A humanidade provou à saciedade que não sabe ou não quer viver pacificamente; provou que aceita as competições como lema de vida e assim educa as suas crianças; provou que não sabe usar os recursos da natureza, achando normal a apropriação indevida dos grandes consórcios e impérios do consumo; provou que aceita o império farmacológico que não cura as doenças mas as controla por um lado, criando outras, no reverso, e matando em vez de curar.
Enquanto cada homem, individualmente, não perceber que sanar estes males de todos os tempos e tão cruéis e desnecessárias no nosso século que pouco mais à frente vai do que a era medieval, em que as monarquias usurpavam para seu benefício tudo o que existia no reino, sujeitando os súbditos ( e escrevi esta redundância de propósito) ao terror, à fome e à doença está ao seu alcance. Temos mais tecnologia, claro, vivemos de outro modo: mas somos, de facto, medievais.
E então, o meu artigo sobre um pequeno excerto de um telejornal, tinha, subjacente, esta análise mais funda e não a defesa da Rússia (como posso defender a prepotência de um governante que não vacila na teimosia absurda de subjugar outro país, sejam quais forem as consequências para o seu povo e para o resto do mundo?) ou a complacência pela Ucrânia ( como posso ser favorável a um governante que enfileirou na guerra e finge estar na luta com as suas vestes verde militar, enquanto pede armas continuamente e vê as cidades e as gentes do seu país em colapso?).
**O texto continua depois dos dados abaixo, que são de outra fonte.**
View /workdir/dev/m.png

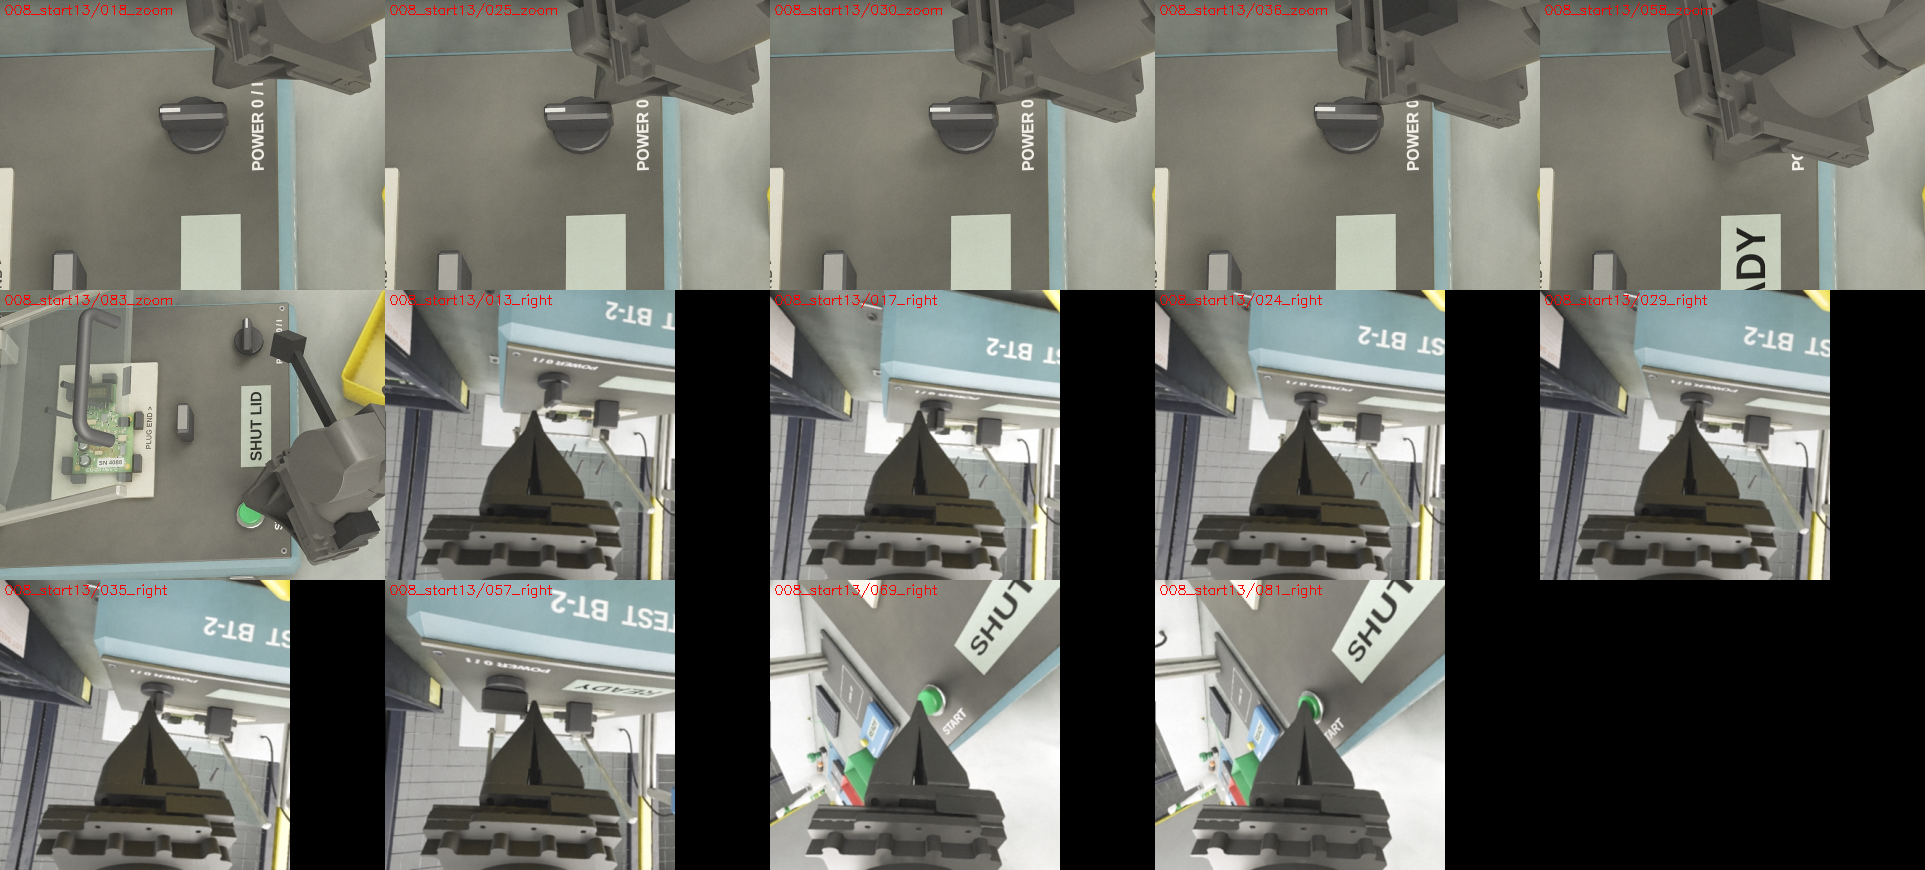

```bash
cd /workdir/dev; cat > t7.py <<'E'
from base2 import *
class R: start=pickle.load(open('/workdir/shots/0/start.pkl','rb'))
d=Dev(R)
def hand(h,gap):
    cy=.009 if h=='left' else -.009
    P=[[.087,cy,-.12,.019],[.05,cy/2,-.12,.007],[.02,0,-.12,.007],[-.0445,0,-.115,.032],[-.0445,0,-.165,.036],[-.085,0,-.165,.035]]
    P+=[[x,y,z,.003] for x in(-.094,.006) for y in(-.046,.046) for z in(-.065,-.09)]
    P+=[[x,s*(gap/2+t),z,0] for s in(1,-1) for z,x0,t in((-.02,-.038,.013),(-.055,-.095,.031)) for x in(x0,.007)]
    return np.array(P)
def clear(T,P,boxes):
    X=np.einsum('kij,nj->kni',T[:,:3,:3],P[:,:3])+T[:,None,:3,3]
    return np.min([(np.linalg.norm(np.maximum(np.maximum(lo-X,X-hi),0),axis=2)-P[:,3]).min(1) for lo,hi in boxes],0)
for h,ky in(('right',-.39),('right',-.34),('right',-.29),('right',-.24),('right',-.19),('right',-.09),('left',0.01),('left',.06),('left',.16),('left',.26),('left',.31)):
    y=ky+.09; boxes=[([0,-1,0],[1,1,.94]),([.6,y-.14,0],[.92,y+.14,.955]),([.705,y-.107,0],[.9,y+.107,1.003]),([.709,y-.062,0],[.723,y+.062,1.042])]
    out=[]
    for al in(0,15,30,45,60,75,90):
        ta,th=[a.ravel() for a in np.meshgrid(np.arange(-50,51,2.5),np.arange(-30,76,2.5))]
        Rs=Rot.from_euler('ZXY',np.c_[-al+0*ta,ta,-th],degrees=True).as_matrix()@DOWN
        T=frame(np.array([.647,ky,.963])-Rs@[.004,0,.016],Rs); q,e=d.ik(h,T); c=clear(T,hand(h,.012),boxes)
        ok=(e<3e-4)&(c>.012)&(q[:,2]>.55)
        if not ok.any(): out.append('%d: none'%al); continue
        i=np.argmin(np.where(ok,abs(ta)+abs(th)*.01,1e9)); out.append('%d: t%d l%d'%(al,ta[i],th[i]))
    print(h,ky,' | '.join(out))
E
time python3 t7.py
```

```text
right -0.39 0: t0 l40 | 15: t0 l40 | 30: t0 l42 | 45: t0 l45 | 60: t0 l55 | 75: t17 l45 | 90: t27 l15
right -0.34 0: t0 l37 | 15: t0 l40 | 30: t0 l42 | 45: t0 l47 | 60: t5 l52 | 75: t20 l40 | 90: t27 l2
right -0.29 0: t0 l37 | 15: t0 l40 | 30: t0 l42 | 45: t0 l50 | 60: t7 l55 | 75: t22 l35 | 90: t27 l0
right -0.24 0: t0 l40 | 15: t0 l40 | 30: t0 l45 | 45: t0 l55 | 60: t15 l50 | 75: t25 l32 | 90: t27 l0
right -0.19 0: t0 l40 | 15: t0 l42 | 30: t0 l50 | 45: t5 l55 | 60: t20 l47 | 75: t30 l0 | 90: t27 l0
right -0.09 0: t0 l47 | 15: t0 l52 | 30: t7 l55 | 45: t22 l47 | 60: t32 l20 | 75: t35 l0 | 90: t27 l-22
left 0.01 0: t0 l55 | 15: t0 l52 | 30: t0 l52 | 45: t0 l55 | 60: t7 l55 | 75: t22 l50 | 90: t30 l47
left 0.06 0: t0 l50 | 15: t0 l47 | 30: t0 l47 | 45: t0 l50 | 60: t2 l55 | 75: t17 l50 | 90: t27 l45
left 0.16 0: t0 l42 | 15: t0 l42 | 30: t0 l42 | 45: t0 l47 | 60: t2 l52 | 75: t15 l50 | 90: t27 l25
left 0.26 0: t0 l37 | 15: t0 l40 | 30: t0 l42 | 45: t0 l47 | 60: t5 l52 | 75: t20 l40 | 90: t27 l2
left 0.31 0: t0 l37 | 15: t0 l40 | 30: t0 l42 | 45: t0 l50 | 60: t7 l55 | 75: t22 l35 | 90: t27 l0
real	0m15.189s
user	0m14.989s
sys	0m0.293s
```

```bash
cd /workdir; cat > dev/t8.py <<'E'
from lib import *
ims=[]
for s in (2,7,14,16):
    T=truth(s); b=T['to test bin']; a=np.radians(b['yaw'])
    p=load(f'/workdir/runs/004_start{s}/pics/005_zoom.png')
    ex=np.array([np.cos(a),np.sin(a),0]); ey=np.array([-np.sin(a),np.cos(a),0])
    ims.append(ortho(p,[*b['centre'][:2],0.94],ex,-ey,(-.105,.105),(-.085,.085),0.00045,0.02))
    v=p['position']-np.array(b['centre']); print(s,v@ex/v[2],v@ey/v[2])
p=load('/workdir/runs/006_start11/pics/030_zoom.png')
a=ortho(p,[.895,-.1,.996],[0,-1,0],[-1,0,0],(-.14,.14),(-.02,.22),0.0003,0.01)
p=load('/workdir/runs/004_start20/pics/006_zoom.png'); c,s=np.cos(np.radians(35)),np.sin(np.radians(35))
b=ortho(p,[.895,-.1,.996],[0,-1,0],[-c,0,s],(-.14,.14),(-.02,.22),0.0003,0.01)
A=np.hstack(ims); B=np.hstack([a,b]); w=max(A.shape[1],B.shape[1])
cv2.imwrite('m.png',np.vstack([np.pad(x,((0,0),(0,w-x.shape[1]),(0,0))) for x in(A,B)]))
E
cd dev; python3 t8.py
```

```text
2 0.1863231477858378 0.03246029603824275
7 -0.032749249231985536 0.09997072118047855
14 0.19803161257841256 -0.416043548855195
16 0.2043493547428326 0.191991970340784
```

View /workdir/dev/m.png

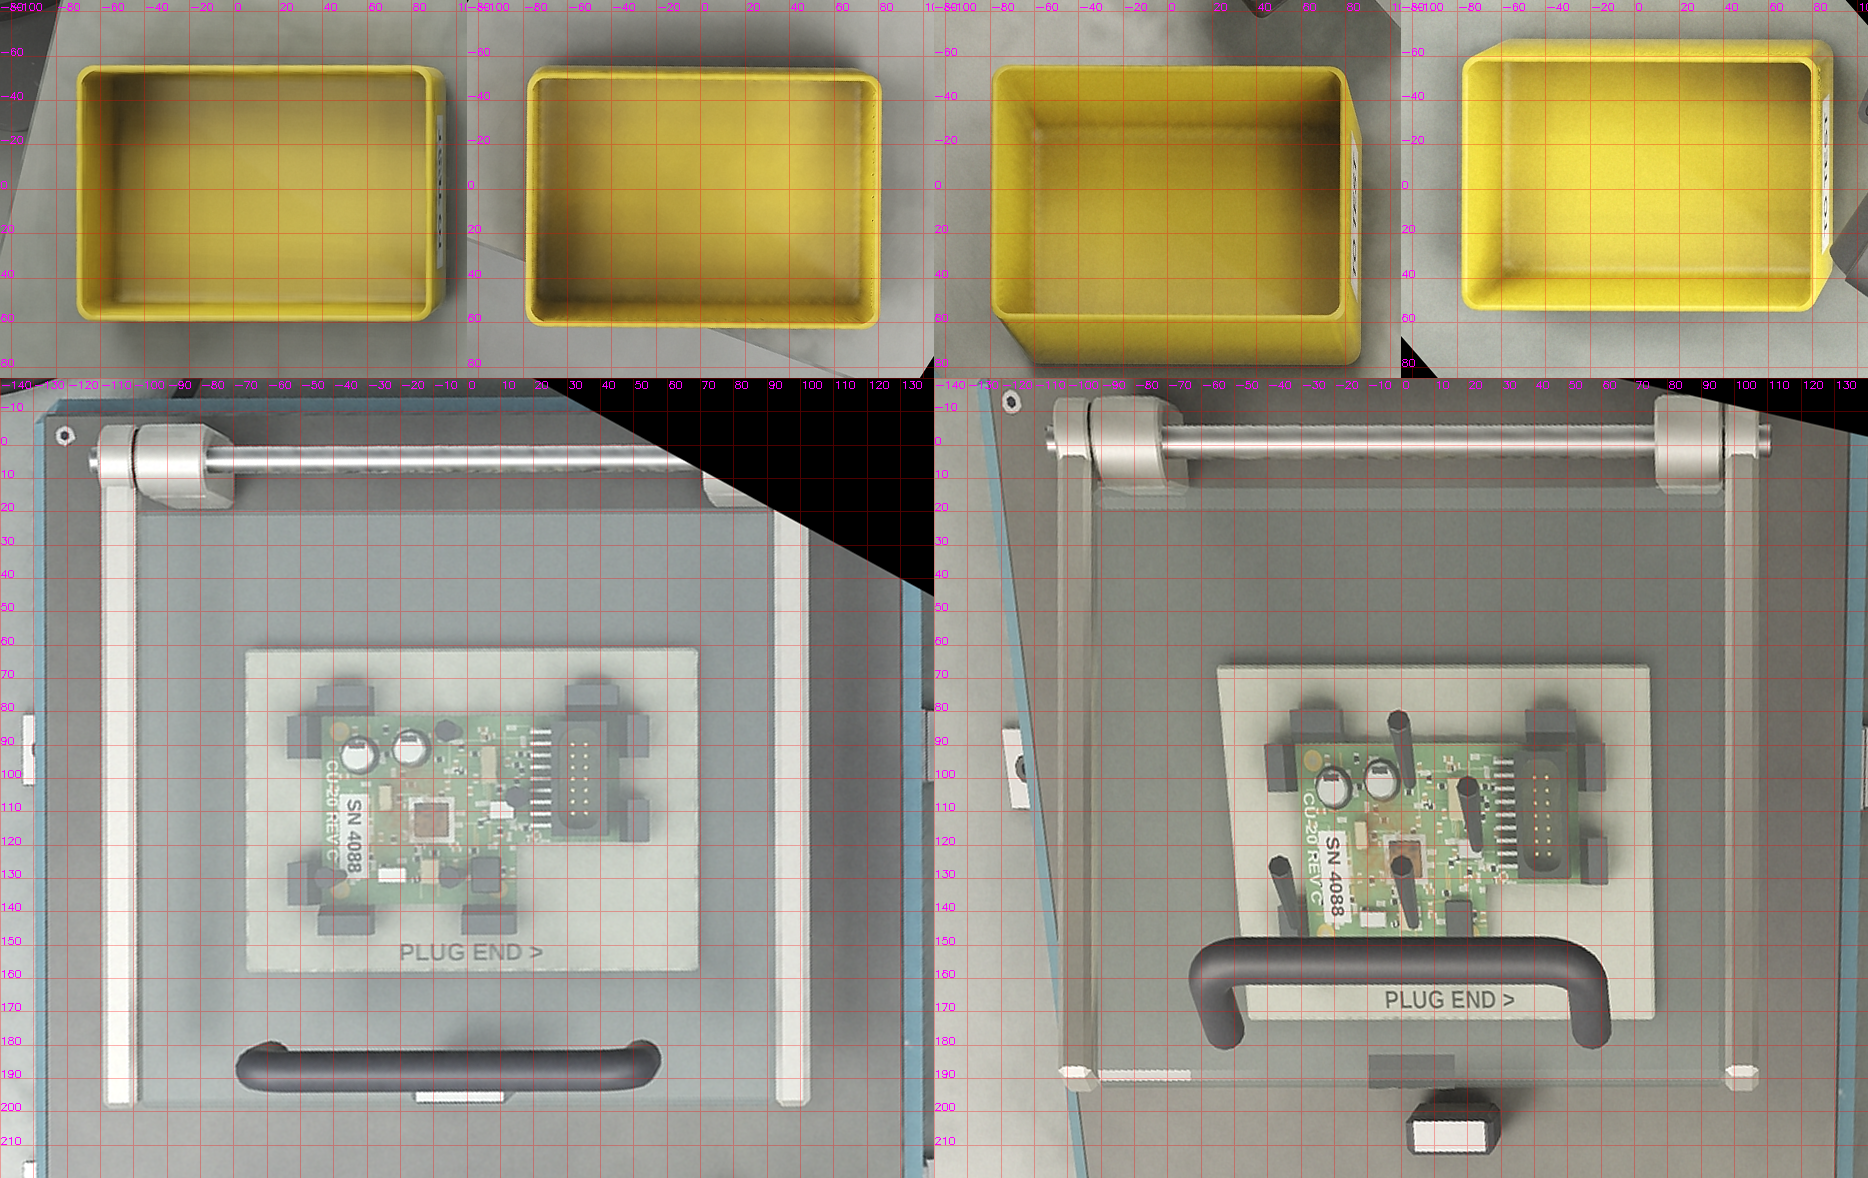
Se há guerra é na exacta medida em que um provocou e o outro fez peito, guerreando igualmente. Algum deles tem razão? Definitivamente, não.
Fronteiras? Territórios delimitados e reconhecidos pelo direito internacional? Etnias? Comunidades rigidamente mantidas à sombra de uma bandeira? Para quê? Porquê?
Oiço falar por estes dias no campeonato do mundo de futebol. Muito embora não tencione ver um único jogo e pouco ou nada me importem as prestações do grupo português, vejo que está em curso outra espécie de guerra, lá longe no Qatar , e soube há pouco que essa espécie de rei que em república dá pelo nome de presidente e é o nosso,  vai, enquanto chefe de estado (e logo à nossa custa!) assistir em pessoa e como símbolo dos portugueses (que não eu) a um certo jogo dessa competição. Deveria ir? Definitivamente, não, somos pobres a empobrecer! É um orgulho? Definitivamente, não, outra vez! O futebol é um jogo estúpido para estúpidos, como todos os jogos: basta conhecer as regras e praticar para ser exímio, não há futebolistas heróis e acreditar nisso é uma aberração! Tenho imensa vergonha em ser obrigada a resignar-me ao facto de que a grande lenda e imagem do meu país é, tão somente, um certo jogador de futebol.
Concluindo: escrevi sobre uns breves minutos do início de um noticiário e teci considerações oportunas. Porém, a rasteirice que domina muitas mentes viu o que não estava lá e mais: eles sabiam que os russos tinham 96 mísseis apontados à Ucrânia! 96, exactamente, não 95 ou 97! Quem esteve a contá-!os? Quem divulgou a contagem? Quem viu os mísseis apontados?
Fome. Peste. E guerra. Estão aqui, sempre estiveram e vão estar no futuro: porque a humanidade pode mudar esta equação, chamemos-lhe assim, metaforicamente, mas, subjugada aos donos do mundo que nem sequer têm um rosto evidente, nada tem feito para apagar, uma após outra, estas ignomínias e ser o Homo Deus que deve seguir-se ao Homo Sapiens cujo reinado sobre a terra falhou miseravelmente.